Let me add, I do yoga at a heated studio. Nothing against non-heated yoga, it is strictly preference.

Side note: one thing I love about yoga is how it is all about kindness and gratitude, so all forms are accepted.


Three noticeably different things happened to me once I stopped practicing yoga:

1. I continued to workout outside of yoga. Cardio and light lifting, stuff I was doing before as well. Then, after a few weeks, my muscles started to feel funky. My shoulder was acting up and I pinched a nerve in my groin. Physically, I was hurt and couldn't do the activity I wanted to be doing. I realized the significantly lower amount of stretching I was doing since I stopped yoga, had started to take a toll on my body.

My physical therapist did some rehab, but nothing helped more than the pigeon poise. I knew I needed the deep stretching that yoga can accomplish.

2. This is the obvious difference. My skin will forever feel its best right after I get out of a hot yoga class. The feeling of release is the reason to do it in the first place. For some reason, on the days I visit yoga, I walk a little lighter on my feet. Here is where I suggest you try it.
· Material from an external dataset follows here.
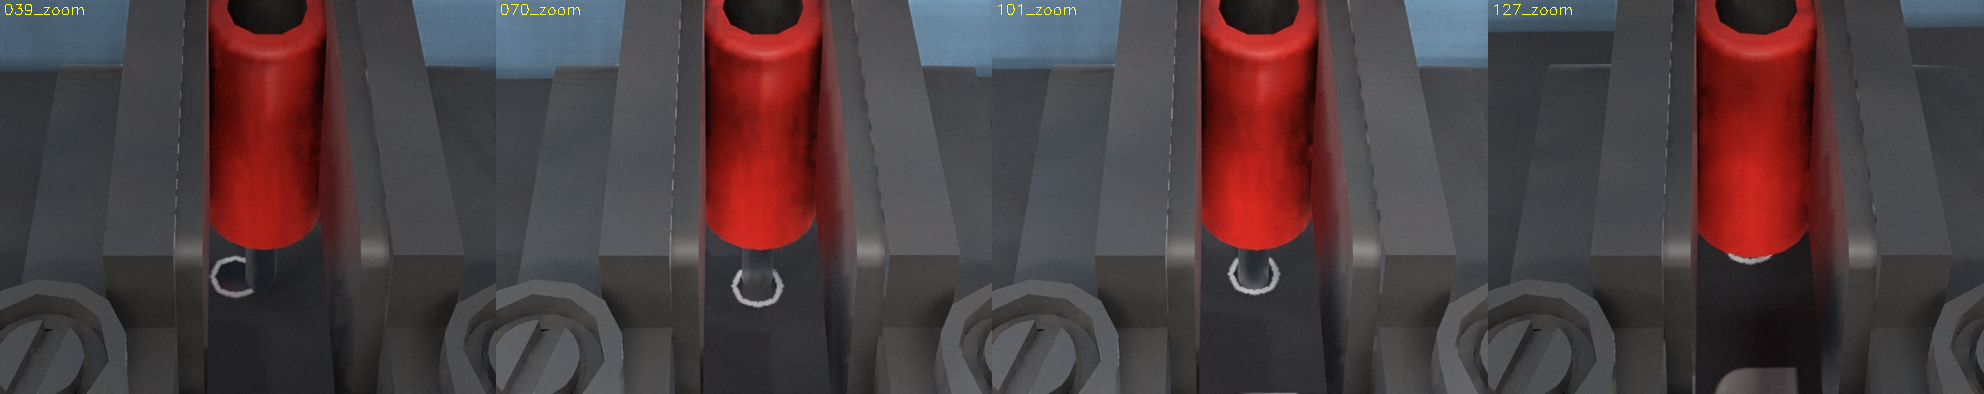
3. Lastly, I was a lot more tense without yoga. By tense I don't mean in my muscles, I mean I was feeling emotionally anxious and overwhelmed. At first I blamed it on the move away from home and figured it would go away as I got adjusted, but I was wrong. The deep breathing and meditation in yoga is healing. Without it, I felt like I was going through some type of withdrawal.

Exercise has the ability to become an outlet for any and all troubles you may have. Releasing negative emotion is the first step to finding happiness.


All in all, my message remains - practicing yoga is a release and everyone should try it. Being a part of a special interest community is always a great feeling. Sharing interests with people while portraying no judgment is something you don't see often.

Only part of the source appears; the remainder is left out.